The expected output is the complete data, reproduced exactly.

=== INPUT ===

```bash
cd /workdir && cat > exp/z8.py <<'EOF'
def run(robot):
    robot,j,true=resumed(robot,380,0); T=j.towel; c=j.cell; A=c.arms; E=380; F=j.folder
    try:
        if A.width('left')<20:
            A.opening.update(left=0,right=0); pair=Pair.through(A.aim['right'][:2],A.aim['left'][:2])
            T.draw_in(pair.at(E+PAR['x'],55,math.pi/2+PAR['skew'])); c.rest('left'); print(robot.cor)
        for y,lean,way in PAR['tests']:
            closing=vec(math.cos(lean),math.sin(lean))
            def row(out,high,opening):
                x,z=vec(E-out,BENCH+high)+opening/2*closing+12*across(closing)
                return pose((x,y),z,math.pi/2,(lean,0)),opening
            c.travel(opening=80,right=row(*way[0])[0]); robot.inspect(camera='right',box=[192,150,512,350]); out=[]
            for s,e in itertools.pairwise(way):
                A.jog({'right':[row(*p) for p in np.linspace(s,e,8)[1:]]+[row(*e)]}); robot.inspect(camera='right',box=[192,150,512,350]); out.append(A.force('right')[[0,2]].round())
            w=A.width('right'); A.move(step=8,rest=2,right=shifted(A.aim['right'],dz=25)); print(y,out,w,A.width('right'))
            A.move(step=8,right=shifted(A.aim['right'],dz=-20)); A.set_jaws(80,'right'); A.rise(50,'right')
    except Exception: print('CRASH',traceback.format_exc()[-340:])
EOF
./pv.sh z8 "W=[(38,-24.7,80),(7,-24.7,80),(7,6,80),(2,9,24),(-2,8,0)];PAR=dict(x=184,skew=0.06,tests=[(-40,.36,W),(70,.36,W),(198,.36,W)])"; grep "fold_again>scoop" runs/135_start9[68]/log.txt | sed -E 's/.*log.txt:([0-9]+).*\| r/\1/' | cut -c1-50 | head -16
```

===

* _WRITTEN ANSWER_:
```bash
cd /workdir && cat > exp/z8.py <<'EOF'
def run(robot):
    robot,j,true=resumed(robot,380,0); T=j.towel; c=j.cell; A=c.arms; E=380; F=j.folder
    try:
        if A.width('left')<20:
            A.opening.update(left=0,right=0); pair=Pair.through(A.aim['right'][:2],A.aim['left'][:2])
            T.draw_in(pair.at(E+PAR['x'],55,math.pi/2+PAR['skew'])); c.rest('left'); print(robot.cor)
        for y,lean,way in PAR['tests']:
            closing=vec(math.cos(lean),math.sin(lean))
            def row(out,high,opening):
                x,z=vec(E-out,BENCH+high)+opening/2*closing+12*across(closing)
                return pose((x,y),z,math.pi/2,(lean,0)),opening
            c.travel(opening=80,right=row(*way[0])[0]); robot.inspect(camera='right',box=[192,150,512,350]); out=[]
            for s,e in itertools.pairwise(way):
                A.jog({'right':[row(*p) for p in np.linspace(s,e,8)[1:]]+[row(*e)]}); robot.inspect(camera='right',box=[192,150,512,350]); out.append(A.force('right')[[0,2]].round())
            w=A.width('right'); A.move(step=8,rest=2,right=shifted(A.aim['right'],dz=25)); print(y,out,w,A.width('right'))
            A.move(step=8,right=shifted(A.aim['right'],dz=-20)); A.set_jaws(80,'right'); A.rise(50,'right')
    except Exception: print('CRASH',traceback.format_exc()[-340:])
EOF
./pv.sh z8 "W=[(38,-24.7,80),(7,-24.7,80),(7,6,80),(2,9,24),(-2,8,0)];PAR=dict(x=184,skew=0.06,tests=[(-40,.36,W),(70,.36,W),(198,.36,W)])"; grep "fold_again>scoop" runs/135_start9[68]/log.txt | sed -E 's/.*log.txt:([0-9]+).*\| r/\1/' | cut -c1-50 | head -16
```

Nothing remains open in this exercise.